Tribunal Administratif de la Polynésie française — Décision N° TA103-2500206

mardi 4 novembre 2025

JuridictionTribunal Administratif de la Polynésie française
SectionTribunal Administratif de la Polynésie française
N° DossierTA103-2500206
TypeDécision
RecoursExcès de pouvoir
PublicationC
Formation1ère Chambre
Avocat requérantSELARL MILLET VARROD AVOCATS (MVA)

Résumé IA

Le Tribunal Administratif de la Polynésie française a examiné le recours pour excès de pouvoir de M. D..., professeur, contre le refus du ministre de l'éducation nationale de reconnaître le transfert de son centre d'intérêts matériels et moraux en Polynésie française. Le tribunal a appliqué les critères du décret n° 96-1026 du 26 novembre 1996, appréciant un faisceau d'indices à la date de la décision. Il a relevé que l'épouse et les deux filles du requérant résident et travaillent en Polynésie française depuis plusieurs années, tandis que M. D... y exerce ses fonctions et y a déjà effectué un précédent séjour. Par conséquent, le tribunal a jugé que la décision de refus était entachée d'une erreur manifeste d'appréciation et l'a annulée.

Texte intégral

Vu la procédure suivante :

Par une requête et un mémoire, enregistrés les 5 mai et 22 août 2025, M. C... D..., représenté par Me Millet, demande au tribunal :
1°) d’annuler la décision du 5 mars 2025 par laquelle le ministre de l’éducation nationale a refusé de reconnaître qu’il avait transféré le centre de ses intérêts matériels et moraux en Polynésie française ;
2°) d’enjoindre au ministre de l’éducation nationale de prendre une décision reconnaissant que le centre de ses intérêts matériels et moraux est fixé en Polynésie française, dans un délai d’un mois à compter du jugement à intervenir ;
3°) de mettre à la charge de l’Etat la somme de 200 000 FCFP à lui verser au titre de l’article L. 761-1 du code de justice administrative.

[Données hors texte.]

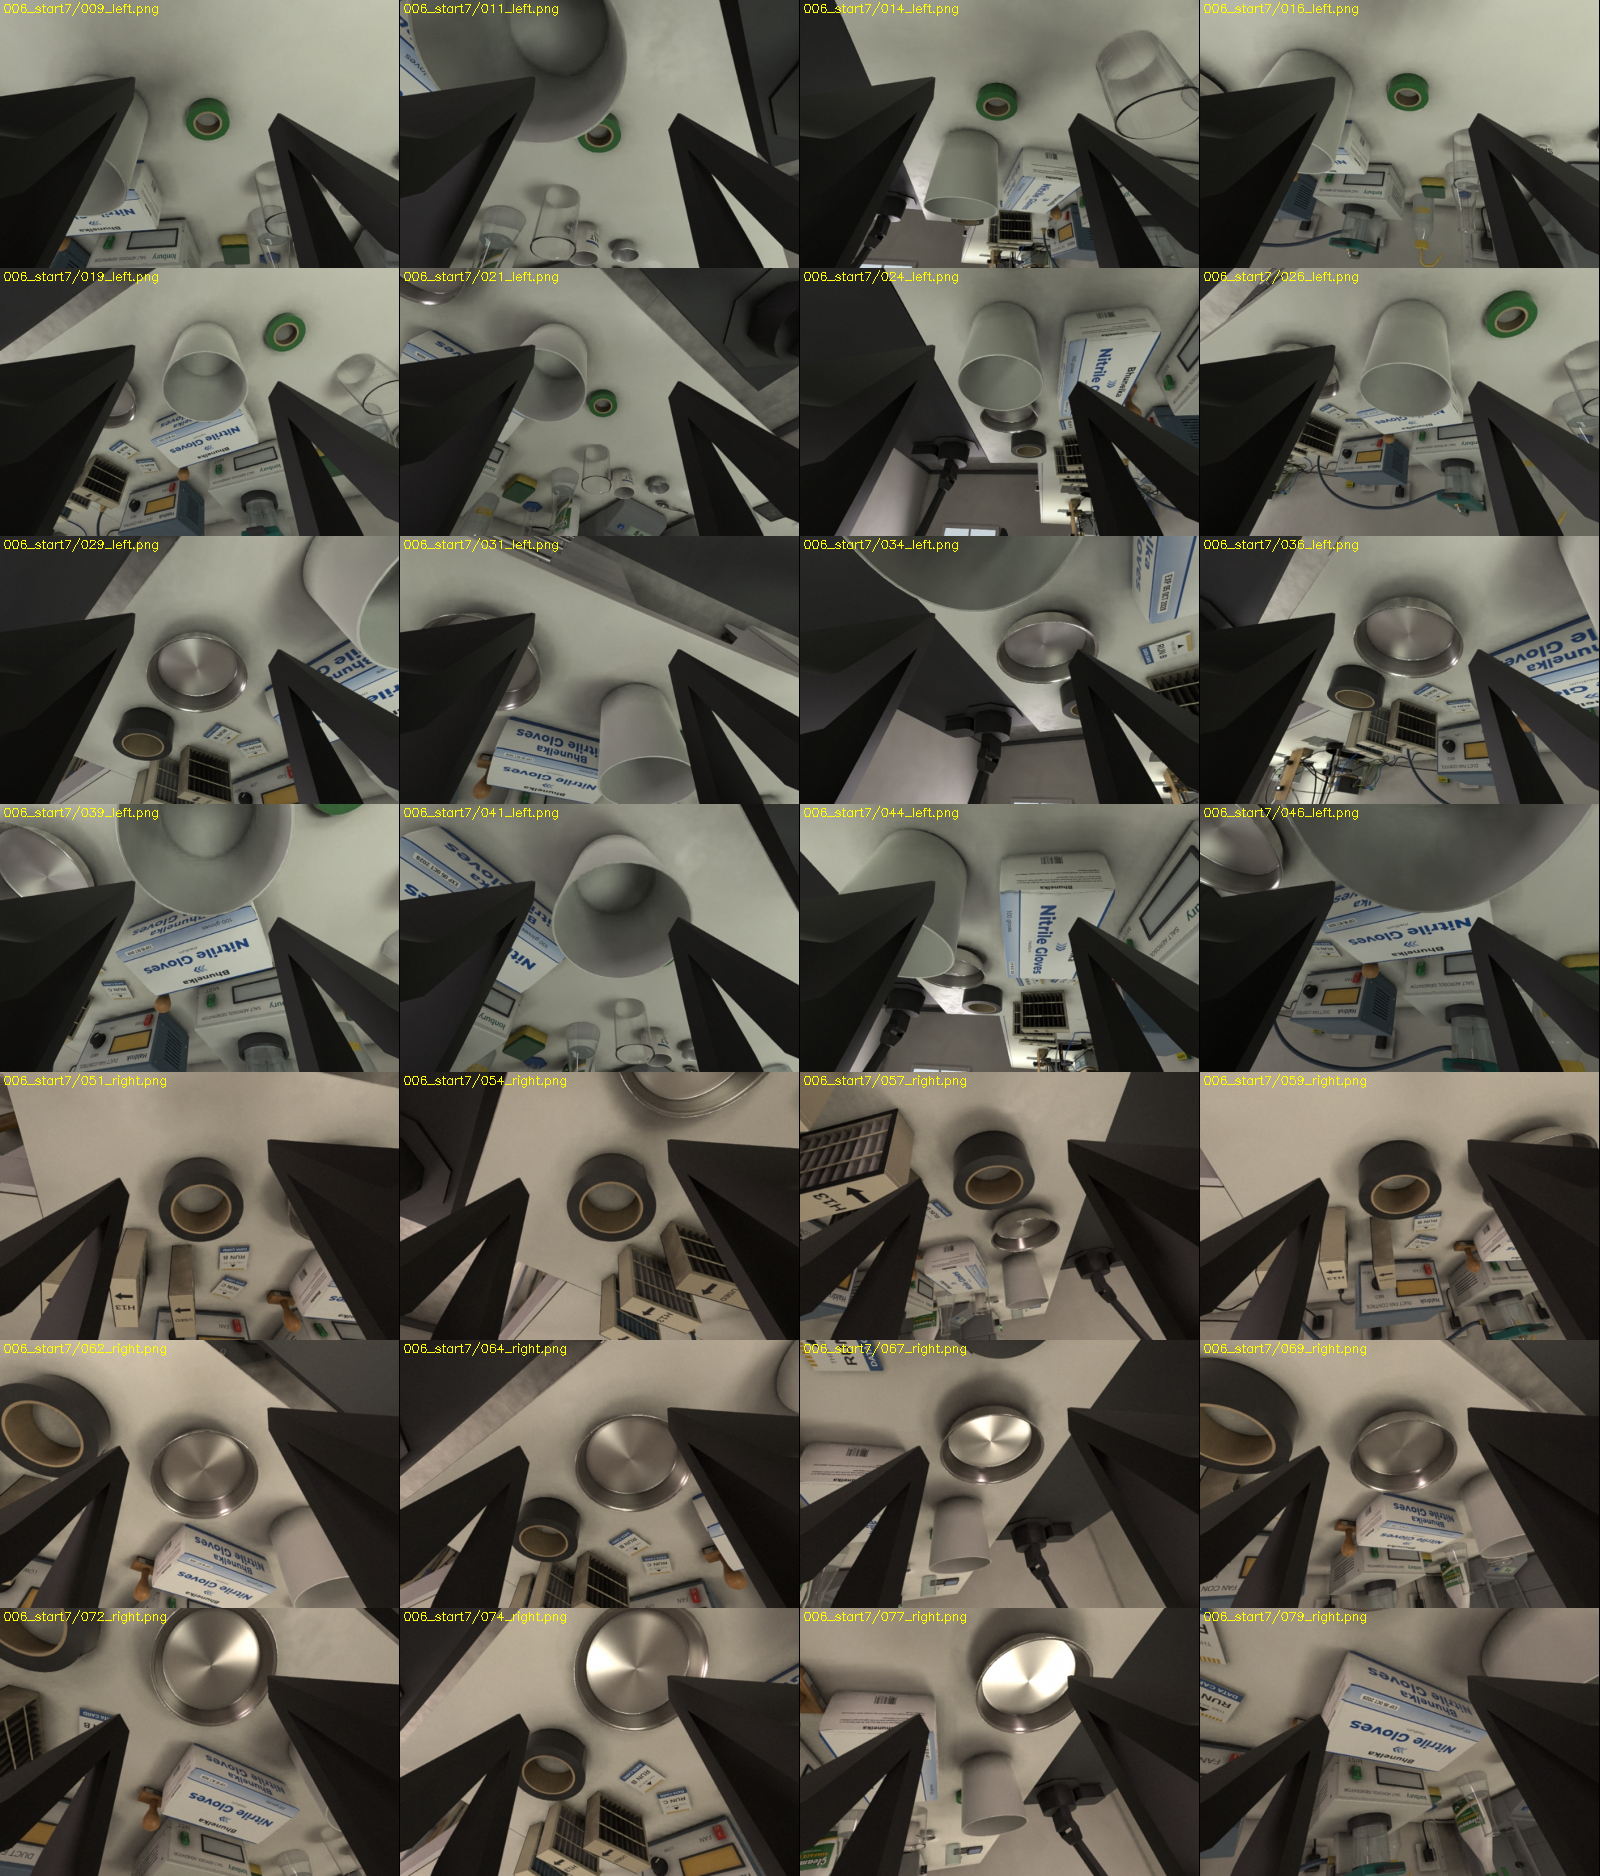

Il soutient que la décision en litige est entachée d’une erreur manifeste d’appréciation au regard des éléments fournis.

Par un mémoire en défense, enregistré le 25 juillet 2025, le haut-commissaire de la République en Polynésie française conclut au rejet de la requête.

Il fait valoir que le moyen soulevé est infondé.

Par une ordonnance du 22 août 2025, la clôture de l’instruction a été fixée en dernier lieu au 8 septembre 2025 à 11heures (heure locale).

Vu les autres pièces du dossier.

Vu :
la loi organique modifiée n° 2004-192 du 27 février 2004 ;
le décret n° 96-1026 du 26 novembre 1996 ;
le code de justice administrative.

Les parties ont été régulièrement averties du jour de l’audience.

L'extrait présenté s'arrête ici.